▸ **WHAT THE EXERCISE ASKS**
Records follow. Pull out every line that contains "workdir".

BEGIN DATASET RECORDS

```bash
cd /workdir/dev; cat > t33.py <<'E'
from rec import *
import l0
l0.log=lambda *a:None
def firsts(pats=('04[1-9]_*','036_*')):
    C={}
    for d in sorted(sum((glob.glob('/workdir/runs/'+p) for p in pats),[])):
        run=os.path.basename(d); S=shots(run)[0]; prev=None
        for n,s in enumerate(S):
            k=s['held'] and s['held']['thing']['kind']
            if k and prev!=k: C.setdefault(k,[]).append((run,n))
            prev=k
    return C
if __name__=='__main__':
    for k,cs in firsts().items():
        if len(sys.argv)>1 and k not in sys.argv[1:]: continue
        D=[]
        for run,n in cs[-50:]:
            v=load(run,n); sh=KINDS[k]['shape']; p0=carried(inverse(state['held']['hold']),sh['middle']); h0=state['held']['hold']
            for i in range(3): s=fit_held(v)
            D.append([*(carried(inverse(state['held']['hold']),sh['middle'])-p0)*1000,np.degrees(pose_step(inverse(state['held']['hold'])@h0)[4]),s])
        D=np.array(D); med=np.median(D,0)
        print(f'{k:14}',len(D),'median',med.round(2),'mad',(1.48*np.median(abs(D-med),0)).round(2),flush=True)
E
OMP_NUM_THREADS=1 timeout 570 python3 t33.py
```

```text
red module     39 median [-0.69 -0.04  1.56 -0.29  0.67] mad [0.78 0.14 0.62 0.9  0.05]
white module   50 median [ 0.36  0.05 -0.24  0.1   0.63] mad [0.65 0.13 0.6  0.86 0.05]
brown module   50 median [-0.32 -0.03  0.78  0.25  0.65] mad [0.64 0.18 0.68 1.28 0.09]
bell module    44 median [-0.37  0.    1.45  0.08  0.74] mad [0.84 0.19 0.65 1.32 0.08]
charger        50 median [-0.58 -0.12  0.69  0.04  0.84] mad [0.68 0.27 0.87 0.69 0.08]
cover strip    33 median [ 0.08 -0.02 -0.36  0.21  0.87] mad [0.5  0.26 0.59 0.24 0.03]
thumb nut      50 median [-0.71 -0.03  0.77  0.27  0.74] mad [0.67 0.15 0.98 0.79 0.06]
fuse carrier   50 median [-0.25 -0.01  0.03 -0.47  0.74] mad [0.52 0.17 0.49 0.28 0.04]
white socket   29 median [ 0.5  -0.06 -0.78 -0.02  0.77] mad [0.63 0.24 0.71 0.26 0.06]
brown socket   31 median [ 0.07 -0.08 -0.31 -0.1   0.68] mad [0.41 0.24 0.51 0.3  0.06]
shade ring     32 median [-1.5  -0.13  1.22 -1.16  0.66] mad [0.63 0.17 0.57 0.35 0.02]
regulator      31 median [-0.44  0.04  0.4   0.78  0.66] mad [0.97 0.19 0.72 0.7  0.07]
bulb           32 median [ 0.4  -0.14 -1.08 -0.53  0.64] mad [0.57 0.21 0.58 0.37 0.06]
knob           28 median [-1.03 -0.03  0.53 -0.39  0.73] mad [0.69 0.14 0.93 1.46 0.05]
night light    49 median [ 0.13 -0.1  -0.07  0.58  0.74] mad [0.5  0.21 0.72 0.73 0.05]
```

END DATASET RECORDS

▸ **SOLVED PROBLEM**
cd /workdir/dev; cat > t33.py <<'E'
    for d in sorted(sum((glob.glob('/workdir/runs/'+p) for p in pats),[])):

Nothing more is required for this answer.